- Born: Serbia
- Education: Faculty of Technical Sciences (FTN) in University of Novi Sad, Bachelors, Masters and PhD.; City, University of London, Graduate research; Case Western Reserve University, Graduate research;
- Occupations: professor of electrical engineering; entrepreneur;
- Known for: energy systems research; mixed martial artist;

= Luka Strezoski =

Serbian professor & entrepreneur

Luka Strezoski is a Serbian professor of electrical engineering and an entrepreneur, known for his contributions to energy systems research. He is also a professional mixed martial artist (MMA), who recently retired from the sport.

== Early life and education ==
Strezoski was born in Serbia. He pursued higher education at the Faculty of Technical Sciences (FTN) in University of Novi Sad, where he completed his Bachelor's, Master's, and Ph.D. degrees with summa cum laude honors. During his graduate studies, he conducted research at the City University of London, UK (6 months) and Case Western Reserve University in Ohio, USA (two years). During his life in the USA, he trained in mixed martial arts alongside UFC heavyweight champion Stipe Miočić.

== Research activity ==
After completing his Ph.D., Strezoski joined the faculty at FTN. His research focuses on integrating renewable energy sources into modern power grids, exploring how large-scale renewable energy production can be harnessed to create efficient and sustainable energy systems.

Strezoski has also worked on technologies for digitizing electric distribution utility control centers, including Advanced Distribution Management Systems (ADMS) and Distributed Energy Resource Management Systems (DERMS). He has published peer-reviewed papers and served as an expert advisor for electric utility companies.

== Entrepreneurship ==
Strezoski founded DerMag Consulting LLC and SMG Electric, companies that advise electric utility companies on deploying Advanced Distribution Management Systems (ADMS) and Distributed Energy Resource Management Systems (DERMS) solutions, as well as developing their own electric grid management solutions. He also founded Reload Energy Drinks.

== MMA career ==
Strezoski has competed in professional MMA bouts and was recognized as a welterweight fighter from Serbia, ranking among the top five in the Balkans and number one in Ohio. He achieved notable victories against Dequan Townsend, Jovan Marjanovic, and Portland Pringle, and experienced a majority decision loss to Michel Pereira.
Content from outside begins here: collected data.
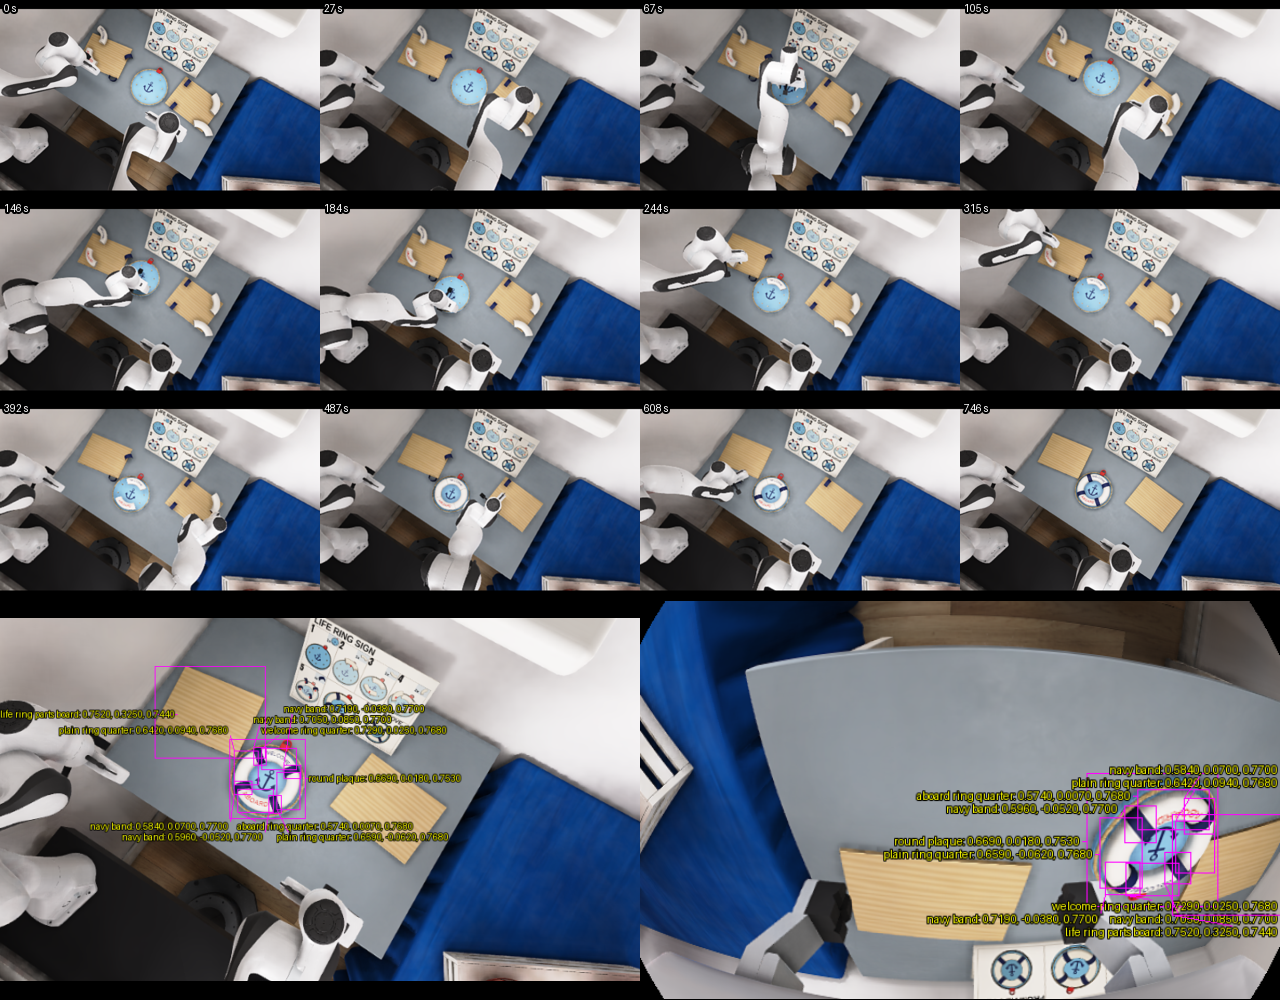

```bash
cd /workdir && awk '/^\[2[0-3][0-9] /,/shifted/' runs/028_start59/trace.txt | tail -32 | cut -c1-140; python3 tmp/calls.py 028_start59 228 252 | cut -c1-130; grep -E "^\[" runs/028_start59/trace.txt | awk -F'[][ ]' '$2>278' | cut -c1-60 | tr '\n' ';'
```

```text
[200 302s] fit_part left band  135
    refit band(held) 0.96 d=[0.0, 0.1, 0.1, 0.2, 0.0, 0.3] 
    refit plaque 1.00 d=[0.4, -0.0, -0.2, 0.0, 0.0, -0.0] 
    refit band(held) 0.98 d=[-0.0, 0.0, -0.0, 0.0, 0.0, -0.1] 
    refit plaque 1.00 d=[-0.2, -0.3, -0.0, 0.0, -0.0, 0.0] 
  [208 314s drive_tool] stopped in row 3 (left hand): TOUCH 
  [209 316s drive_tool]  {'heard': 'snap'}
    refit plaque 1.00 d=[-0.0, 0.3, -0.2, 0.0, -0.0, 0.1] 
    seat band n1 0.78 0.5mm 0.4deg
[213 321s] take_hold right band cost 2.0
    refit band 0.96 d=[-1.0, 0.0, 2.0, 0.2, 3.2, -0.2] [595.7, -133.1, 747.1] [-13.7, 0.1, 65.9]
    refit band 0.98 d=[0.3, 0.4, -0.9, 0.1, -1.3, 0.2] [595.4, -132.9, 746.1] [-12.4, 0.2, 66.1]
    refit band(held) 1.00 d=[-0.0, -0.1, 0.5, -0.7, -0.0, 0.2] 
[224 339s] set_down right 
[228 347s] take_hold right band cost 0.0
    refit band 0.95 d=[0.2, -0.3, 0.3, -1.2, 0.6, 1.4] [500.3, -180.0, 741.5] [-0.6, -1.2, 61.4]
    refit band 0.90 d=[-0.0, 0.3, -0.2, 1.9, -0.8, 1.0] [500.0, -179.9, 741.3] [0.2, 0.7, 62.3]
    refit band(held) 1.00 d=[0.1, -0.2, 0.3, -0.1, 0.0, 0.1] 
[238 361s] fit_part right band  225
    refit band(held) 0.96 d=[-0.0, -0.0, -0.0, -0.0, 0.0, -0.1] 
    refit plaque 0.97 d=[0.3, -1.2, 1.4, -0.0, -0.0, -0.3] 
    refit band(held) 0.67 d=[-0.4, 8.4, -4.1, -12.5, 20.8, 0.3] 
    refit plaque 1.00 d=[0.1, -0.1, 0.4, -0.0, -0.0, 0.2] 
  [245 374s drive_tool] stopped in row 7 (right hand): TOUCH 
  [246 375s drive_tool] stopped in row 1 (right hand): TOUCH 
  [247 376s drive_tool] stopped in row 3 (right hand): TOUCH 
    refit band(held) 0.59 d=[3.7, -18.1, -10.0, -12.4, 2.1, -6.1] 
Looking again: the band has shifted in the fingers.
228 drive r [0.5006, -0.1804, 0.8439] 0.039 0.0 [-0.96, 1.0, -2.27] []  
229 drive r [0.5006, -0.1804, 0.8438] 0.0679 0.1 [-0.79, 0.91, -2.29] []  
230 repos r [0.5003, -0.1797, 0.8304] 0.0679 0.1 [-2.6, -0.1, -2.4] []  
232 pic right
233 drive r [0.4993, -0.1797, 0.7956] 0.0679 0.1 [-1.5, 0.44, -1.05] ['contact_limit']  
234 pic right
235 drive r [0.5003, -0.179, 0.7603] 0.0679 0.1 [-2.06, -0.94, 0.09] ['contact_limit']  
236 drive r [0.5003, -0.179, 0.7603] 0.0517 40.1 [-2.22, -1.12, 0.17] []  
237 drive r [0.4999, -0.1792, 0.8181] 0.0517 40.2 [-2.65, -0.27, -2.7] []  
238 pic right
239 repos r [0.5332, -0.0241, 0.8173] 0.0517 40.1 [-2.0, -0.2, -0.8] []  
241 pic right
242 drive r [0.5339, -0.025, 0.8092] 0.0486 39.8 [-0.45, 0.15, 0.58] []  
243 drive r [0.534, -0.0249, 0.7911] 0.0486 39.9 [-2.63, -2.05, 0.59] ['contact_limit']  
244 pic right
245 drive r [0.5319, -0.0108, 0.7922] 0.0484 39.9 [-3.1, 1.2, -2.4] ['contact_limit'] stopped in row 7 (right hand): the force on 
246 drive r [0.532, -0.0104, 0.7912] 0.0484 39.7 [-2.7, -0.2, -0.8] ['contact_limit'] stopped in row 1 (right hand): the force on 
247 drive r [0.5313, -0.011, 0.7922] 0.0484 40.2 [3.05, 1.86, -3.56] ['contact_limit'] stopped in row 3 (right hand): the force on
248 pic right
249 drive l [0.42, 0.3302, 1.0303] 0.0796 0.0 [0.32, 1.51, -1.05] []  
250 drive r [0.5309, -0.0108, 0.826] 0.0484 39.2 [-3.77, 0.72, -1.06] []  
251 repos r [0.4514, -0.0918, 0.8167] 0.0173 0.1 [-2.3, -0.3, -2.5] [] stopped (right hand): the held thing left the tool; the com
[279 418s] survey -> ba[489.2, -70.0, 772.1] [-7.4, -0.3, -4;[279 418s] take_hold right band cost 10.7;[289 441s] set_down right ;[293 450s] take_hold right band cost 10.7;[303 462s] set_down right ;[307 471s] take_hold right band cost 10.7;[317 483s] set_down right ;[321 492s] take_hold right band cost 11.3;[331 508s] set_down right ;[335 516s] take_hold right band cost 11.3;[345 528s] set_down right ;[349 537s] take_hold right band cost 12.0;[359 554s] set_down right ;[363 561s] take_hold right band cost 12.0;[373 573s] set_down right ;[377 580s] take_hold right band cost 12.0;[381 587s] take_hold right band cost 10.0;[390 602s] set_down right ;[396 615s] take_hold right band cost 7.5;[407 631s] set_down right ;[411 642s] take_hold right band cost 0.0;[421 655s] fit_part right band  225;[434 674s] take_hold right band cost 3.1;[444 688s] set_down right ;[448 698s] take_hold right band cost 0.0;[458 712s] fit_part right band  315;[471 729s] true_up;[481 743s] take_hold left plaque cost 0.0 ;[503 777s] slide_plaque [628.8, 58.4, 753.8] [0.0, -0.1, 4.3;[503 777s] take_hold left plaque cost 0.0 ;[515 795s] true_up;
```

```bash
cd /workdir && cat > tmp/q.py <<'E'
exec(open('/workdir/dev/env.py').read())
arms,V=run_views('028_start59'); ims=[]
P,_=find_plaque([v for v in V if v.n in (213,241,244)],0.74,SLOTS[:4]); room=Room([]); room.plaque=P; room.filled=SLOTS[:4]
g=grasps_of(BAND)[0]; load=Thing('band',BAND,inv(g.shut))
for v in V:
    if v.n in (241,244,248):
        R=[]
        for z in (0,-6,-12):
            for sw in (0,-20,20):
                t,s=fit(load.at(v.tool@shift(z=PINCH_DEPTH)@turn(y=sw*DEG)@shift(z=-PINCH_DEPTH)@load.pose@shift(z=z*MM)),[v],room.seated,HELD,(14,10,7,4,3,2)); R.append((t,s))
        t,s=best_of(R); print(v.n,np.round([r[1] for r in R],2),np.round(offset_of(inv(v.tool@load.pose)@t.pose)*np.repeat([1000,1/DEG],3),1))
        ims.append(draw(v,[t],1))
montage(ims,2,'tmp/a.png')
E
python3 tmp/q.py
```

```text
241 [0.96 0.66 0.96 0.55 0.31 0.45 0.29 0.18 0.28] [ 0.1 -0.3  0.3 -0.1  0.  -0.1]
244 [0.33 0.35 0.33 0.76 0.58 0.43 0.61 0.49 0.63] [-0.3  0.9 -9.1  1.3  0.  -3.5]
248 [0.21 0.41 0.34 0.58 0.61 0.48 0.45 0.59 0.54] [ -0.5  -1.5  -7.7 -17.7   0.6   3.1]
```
== Awards and recognition ==
- Received the Dr. Zoran Djindjic Award in 2020 for the best scientist under 35, Autonomous Province of Vojvodina, Serbia.
- Recipient of the Award for Scientific Excellence, Faculty of Technical Sciences, University of Novi Sad, in 2022
- Won multiple state championships in Brazilian Jiu-Jitsu and Luta Livre and
- Holds Luta Livre black belt
- Placed third at the IBJJF European Championship in 2007 in the junior category.